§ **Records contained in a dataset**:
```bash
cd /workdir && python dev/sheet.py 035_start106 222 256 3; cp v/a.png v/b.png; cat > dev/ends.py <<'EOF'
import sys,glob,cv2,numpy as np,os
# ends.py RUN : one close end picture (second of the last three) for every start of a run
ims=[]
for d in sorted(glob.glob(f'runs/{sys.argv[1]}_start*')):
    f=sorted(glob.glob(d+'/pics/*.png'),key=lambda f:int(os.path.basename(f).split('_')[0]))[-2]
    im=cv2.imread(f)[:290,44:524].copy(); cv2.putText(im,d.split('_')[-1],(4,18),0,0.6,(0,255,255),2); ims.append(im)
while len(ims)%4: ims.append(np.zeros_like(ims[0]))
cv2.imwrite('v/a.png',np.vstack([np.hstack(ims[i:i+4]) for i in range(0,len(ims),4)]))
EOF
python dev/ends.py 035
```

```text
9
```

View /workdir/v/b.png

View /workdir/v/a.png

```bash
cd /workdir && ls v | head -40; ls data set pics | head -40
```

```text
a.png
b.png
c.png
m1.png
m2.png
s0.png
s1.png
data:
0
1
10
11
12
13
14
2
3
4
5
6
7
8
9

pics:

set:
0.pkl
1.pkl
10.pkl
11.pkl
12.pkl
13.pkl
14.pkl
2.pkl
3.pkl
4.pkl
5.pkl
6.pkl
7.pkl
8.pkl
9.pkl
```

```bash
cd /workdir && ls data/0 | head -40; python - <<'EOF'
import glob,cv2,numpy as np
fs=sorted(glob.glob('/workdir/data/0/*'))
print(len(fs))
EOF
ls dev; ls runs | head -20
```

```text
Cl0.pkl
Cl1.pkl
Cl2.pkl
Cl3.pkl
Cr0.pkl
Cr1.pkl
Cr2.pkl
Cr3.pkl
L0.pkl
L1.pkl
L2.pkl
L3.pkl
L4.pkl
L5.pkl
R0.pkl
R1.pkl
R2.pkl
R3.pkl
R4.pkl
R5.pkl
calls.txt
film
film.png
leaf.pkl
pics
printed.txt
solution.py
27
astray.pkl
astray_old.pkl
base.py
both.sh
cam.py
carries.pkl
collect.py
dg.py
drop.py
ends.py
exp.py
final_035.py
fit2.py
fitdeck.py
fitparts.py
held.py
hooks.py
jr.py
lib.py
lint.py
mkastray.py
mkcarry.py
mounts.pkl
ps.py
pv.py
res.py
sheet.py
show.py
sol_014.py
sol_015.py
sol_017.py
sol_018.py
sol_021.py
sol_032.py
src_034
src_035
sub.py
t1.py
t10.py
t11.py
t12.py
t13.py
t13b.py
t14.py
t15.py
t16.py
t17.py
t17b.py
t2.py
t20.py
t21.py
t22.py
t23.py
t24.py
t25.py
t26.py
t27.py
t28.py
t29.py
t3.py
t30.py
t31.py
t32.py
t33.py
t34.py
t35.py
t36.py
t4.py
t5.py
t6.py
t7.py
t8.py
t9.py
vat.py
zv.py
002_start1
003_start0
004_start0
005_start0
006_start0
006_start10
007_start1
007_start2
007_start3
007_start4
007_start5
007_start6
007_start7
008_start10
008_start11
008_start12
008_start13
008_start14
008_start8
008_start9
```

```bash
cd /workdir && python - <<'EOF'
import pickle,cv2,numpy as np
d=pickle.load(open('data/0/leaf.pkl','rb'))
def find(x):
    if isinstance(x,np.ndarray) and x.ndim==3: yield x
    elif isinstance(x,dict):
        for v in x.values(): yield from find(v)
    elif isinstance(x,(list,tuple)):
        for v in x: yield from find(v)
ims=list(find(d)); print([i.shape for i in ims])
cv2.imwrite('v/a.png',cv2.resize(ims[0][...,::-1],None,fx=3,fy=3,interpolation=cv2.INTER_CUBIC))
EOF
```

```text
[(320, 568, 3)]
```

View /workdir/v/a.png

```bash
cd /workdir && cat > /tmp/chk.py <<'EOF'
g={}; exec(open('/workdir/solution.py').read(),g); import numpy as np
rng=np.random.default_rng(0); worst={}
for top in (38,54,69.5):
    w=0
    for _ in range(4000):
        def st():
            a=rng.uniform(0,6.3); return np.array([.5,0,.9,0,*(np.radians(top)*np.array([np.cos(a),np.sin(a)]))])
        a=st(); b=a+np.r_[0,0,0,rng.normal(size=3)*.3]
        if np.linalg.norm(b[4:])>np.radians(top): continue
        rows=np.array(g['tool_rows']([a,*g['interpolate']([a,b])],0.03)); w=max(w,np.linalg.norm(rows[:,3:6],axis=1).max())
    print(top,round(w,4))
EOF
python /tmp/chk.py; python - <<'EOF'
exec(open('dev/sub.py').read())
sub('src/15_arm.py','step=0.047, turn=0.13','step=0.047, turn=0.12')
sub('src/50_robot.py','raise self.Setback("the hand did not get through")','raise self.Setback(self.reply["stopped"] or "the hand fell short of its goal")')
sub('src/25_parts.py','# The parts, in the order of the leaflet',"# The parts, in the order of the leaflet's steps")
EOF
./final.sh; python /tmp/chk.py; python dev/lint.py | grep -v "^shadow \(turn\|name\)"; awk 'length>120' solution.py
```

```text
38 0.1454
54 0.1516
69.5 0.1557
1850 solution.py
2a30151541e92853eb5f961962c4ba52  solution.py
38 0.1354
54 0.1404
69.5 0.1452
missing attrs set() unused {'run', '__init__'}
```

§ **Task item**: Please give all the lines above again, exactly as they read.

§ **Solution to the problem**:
```bash
cd /workdir && python dev/sheet.py 035_start106 222 256 3; cp v/a.png v/b.png; cat > dev/ends.py <<'EOF'
import sys,glob,cv2,numpy as np,os
# ends.py RUN : one close end picture (second of the last three) for every start of a run
ims=[]
for d in sorted(glob.glob(f'runs/{sys.argv[1]}_start*')):
    f=sorted(glob.glob(d+'/pics/*.png'),key=lambda f:int(os.path.basename(f).split('_')[0]))[-2]
    im=cv2.imread(f)[:290,44:524].copy(); cv2.putText(im,d.split('_')[-1],(4,18),0,0.6,(0,255,255),2); ims.append(im)
while len(ims)%4: ims.append(np.zeros_like(ims[0]))
cv2.imwrite('v/a.png',np.vstack([np.hstack(ims[i:i+4]) for i in range(0,len(ims),4)]))
EOF
python dev/ends.py 035
```

```text
9
```

View /workdir/v/b.png

View /workdir/v/a.png

```bash
cd /workdir && ls v | head -40; ls data set pics | head -40
```

```text
a.png
b.png
c.png
m1.png
m2.png
s0.png
s1.png
data:
0
1
10
11
12
13
14
2
3
4
5
6
7
8
9

pics:

set:
0.pkl
1.pkl
10.pkl
11.pkl
12.pkl
13.pkl
14.pkl
2.pkl
3.pkl
4.pkl
5.pkl
6.pkl
7.pkl
8.pkl
9.pkl
```

```bash
cd /workdir && ls data/0 | head -40; python - <<'EOF'
import glob,cv2,numpy as np
fs=sorted(glob.glob('/workdir/data/0/*'))
print(len(fs))
EOF
ls dev; ls runs | head -20
```

```text
Cl0.pkl
Cl1.pkl
Cl2.pkl
Cl3.pkl
Cr0.pkl
Cr1.pkl
Cr2.pkl
Cr3.pkl
L0.pkl
L1.pkl
L2.pkl
L3.pkl
L4.pkl
L5.pkl
R0.pkl
R1.pkl
R2.pkl
R3.pkl
R4.pkl
R5.pkl
calls.txt
film
film.png
leaf.pkl
pics
printed.txt
solution.py
27
astray.pkl
astray_old.pkl
base.py
both.sh
cam.py
carries.pkl
collect.py
dg.py
drop.py
ends.py
exp.py
final_035.py
fit2.py
fitdeck.py
fitparts.py
held.py
hooks.py
jr.py
lib.py
lint.py
mkastray.py
mkcarry.py
mounts.pkl
ps.py
pv.py
res.py
sheet.py
show.py
sol_014.py
sol_015.py
sol_017.py
sol_018.py
sol_021.py
sol_032.py
src_034
src_035
sub.py
t1.py
t10.py
t11.py
t12.py
t13.py
t13b.py
t14.py
t15.py
t16.py
t17.py
t17b.py
t2.py
t20.py
t21.py
t22.py
t23.py
t24.py
t25.py
t26.py
t27.py
t28.py
t29.py
t3.py
t30.py
t31.py
t32.py
t33.py
t34.py
t35.py
t36.py
t4.py
t5.py
t6.py
t7.py
t8.py
t9.py
vat.py
zv.py
002_start1
003_start0
004_start0
005_start0
006_start0
006_start10
007_start1
007_start2
007_start3
007_start4
007_start5
007_start6
007_start7
008_start10
008_start11
008_start12
008_start13
008_start14
008_start8
008_start9
```

```bash
cd /workdir && python - <<'EOF'
import pickle,cv2,numpy as np
d=pickle.load(open('data/0/leaf.pkl','rb'))
def find(x):
    if isinstance(x,np.ndarray) and x.ndim==3: yield x
    elif isinstance(x,dict):
        for v in x.values(): yield from find(v)
    elif isinstance(x,(list,tuple)):
        for v in x: yield from find(v)
ims=list(find(d)); print([i.shape for i in ims])
cv2.imwrite('v/a.png',cv2.resize(ims[0][...,::-1],None,fx=3,fy=3,interpolation=cv2.INTER_CUBIC))
EOF
```

```text
[(320, 568, 3)]
```

View /workdir/v/a.png

```bash
cd /workdir && cat > /tmp/chk.py <<'EOF'
g={}; exec(open('/workdir/solution.py').read(),g); import numpy as np
rng=np.random.default_rng(0); worst={}
for top in (38,54,69.5):
    w=0
    for _ in range(4000):
        def st():
            a=rng.uniform(0,6.3); return np.array([.5,0,.9,0,*(np.radians(top)*np.array([np.cos(a),np.sin(a)]))])
        a=st(); b=a+np.r_[0,0,0,rng.normal(size=3)*.3]
        if np.linalg.norm(b[4:])>np.radians(top): continue
        rows=np.array(g['tool_rows']([a,*g['interpolate']([a,b])],0.03)); w=max(w,np.linalg.norm(rows[:,3:6],axis=1).max())
    print(top,round(w,4))
EOF
python /tmp/chk.py; python - <<'EOF'
exec(open('dev/sub.py').read())
sub('src/15_arm.py','step=0.047, turn=0.13','step=0.047, turn=0.12')
sub('src/50_robot.py','raise self.Setback("the hand did not get through")','raise self.Setback(self.reply["stopped"] or "the hand fell short of its goal")')
sub('src/25_parts.py','# The parts, in the order of the leaflet',"# The parts, in the order of the leaflet's steps")
EOF
./final.sh; python /tmp/chk.py; python dev/lint.py | grep -v "^shadow \(turn\|name\)"; awk 'length>120' solution.py
```

```text
38 0.1454
54 0.1516
69.5 0.1557
1850 solution.py
2a30151541e92853eb5f961962c4ba52  solution.py
38 0.1354
54 0.1404
69.5 0.1452
missing attrs set() unused {'run', '__init__'}
```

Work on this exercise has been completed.